2 · Compliance as a natural byproduct

Most platforms bolt on compliance modules that slow the advisor down. Here, compliance falls out of the workflow: every recommendation has a documented thesis, every override is logged with reasoning, every conversation produces a transcript, and the Source of Truth is version-controlled by architecture. When a regulator asks why a recommendation was made and who approved it, the answer already exists in the form it was created. There is no separate compliance workflow because the requirement is already met by the work itself.

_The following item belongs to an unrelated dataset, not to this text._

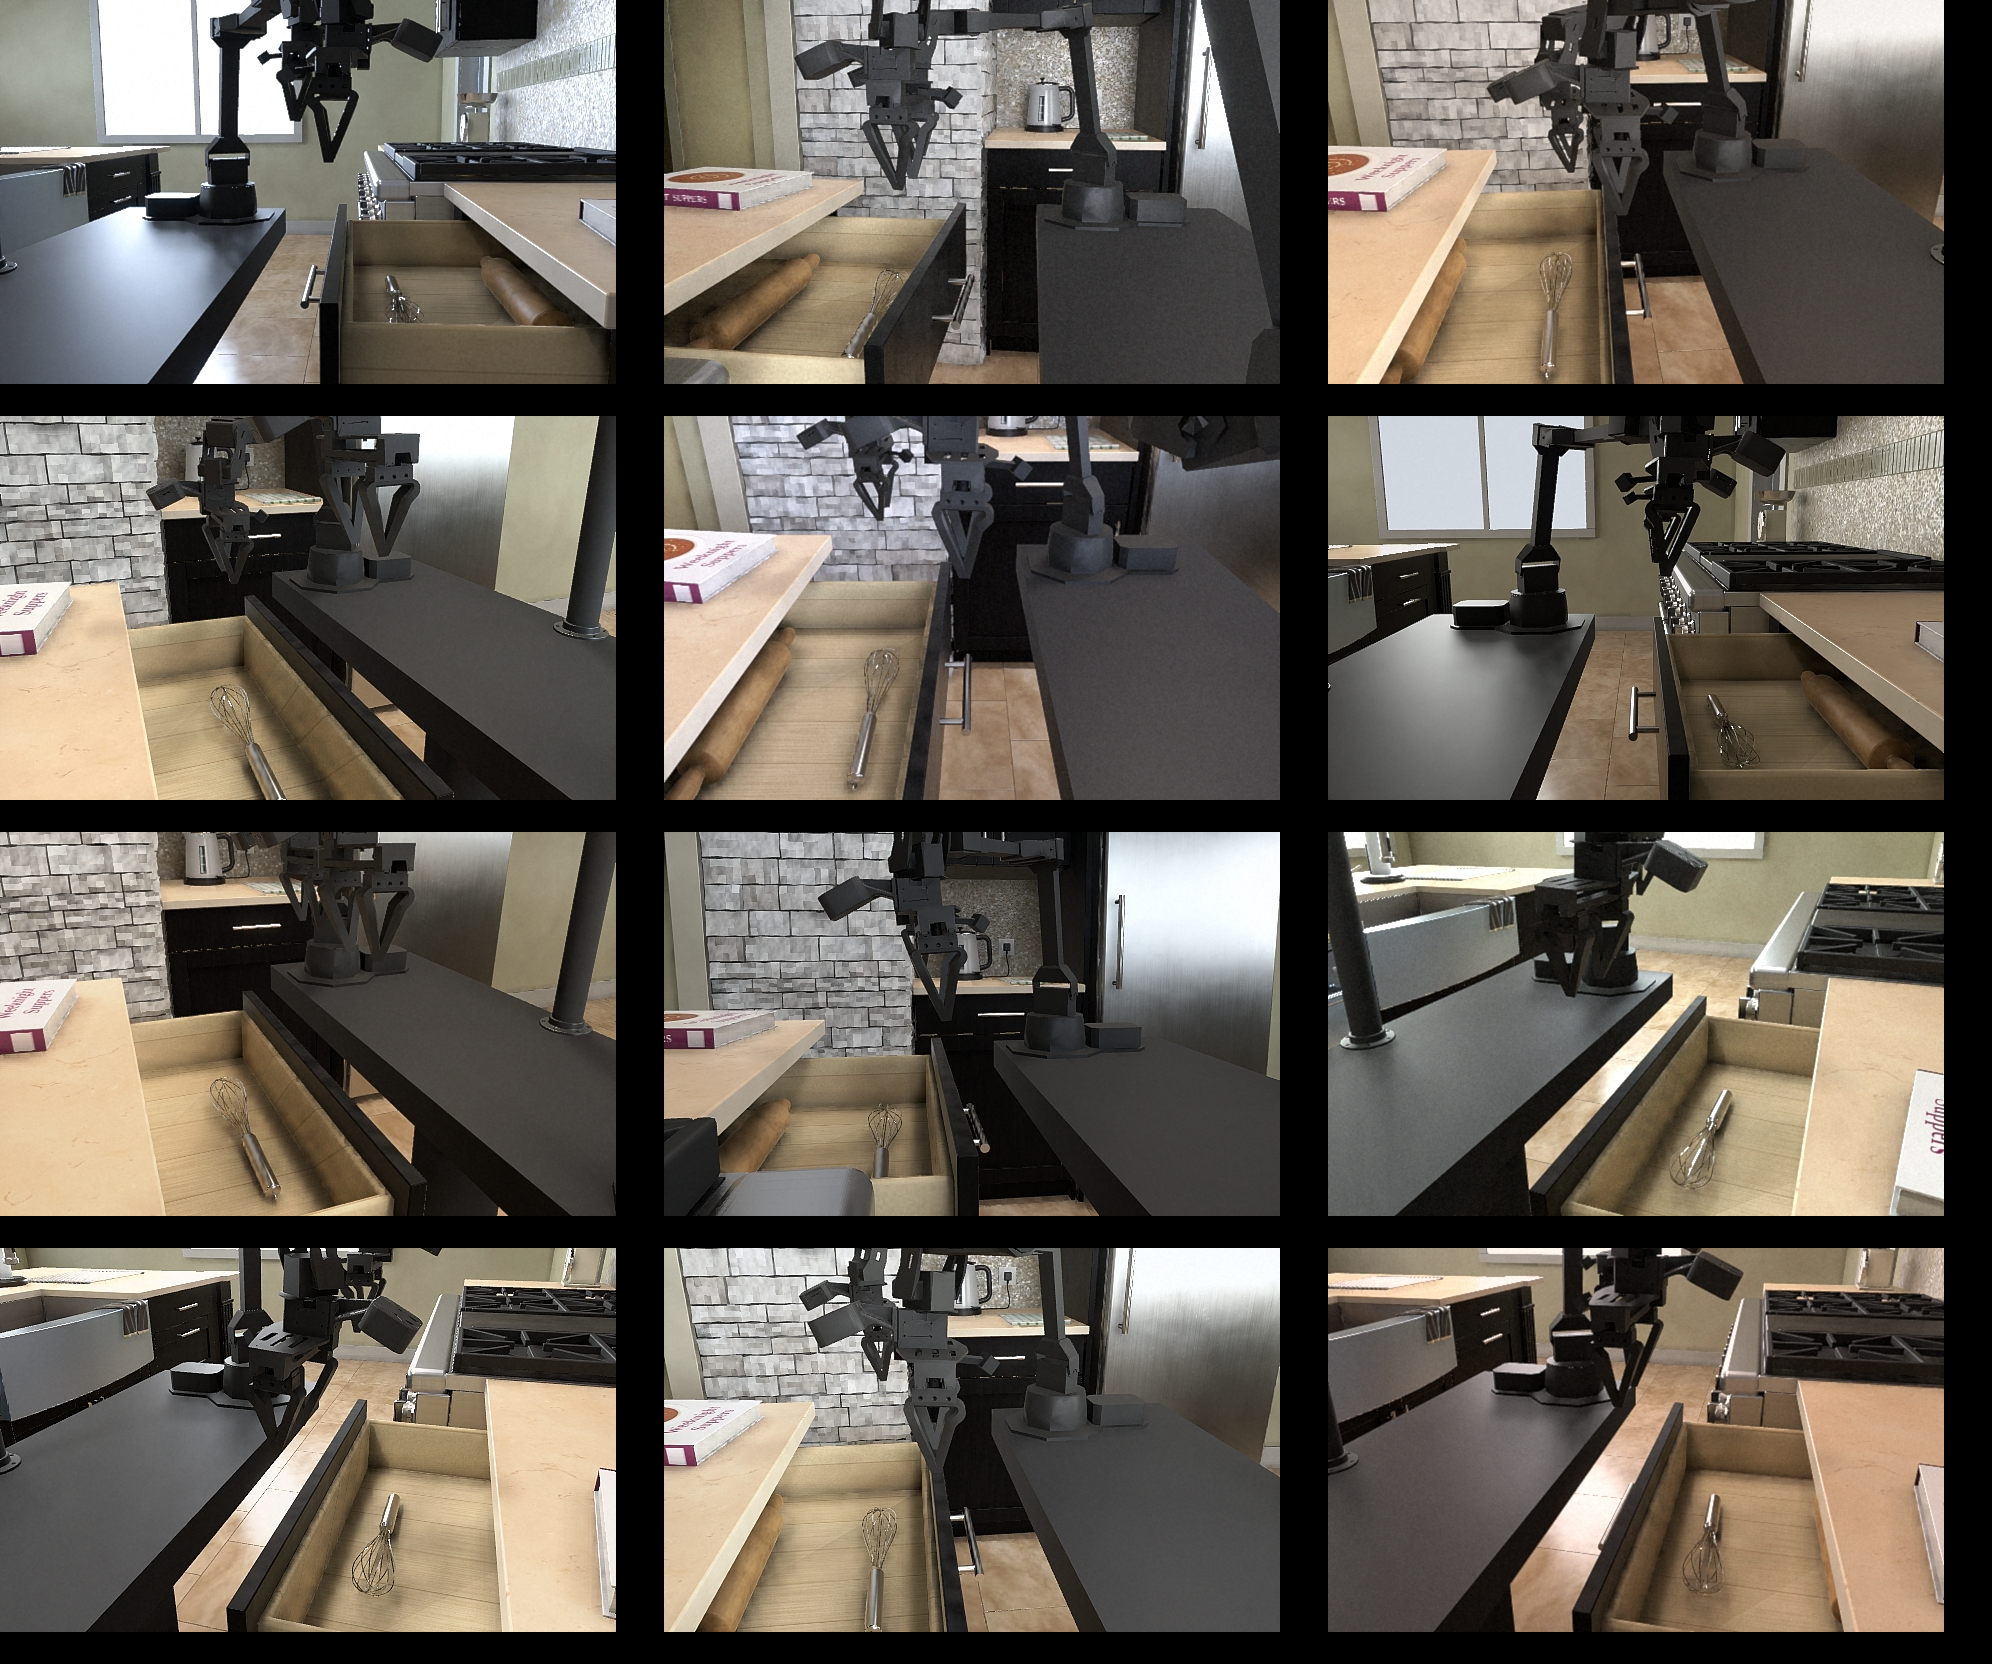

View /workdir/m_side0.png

3 · The AI training flywheel

More clients → more profiles → more recommendations reviewed by the investment team → more advisor-labeled overrides → better-calibrated AI → stronger recommendations → better outcomes → easier acquisition → more clients. A new entrant cannot replicate this with better prompts or better engineers; the advantage compounds with operating history, and the gap widens every quarter.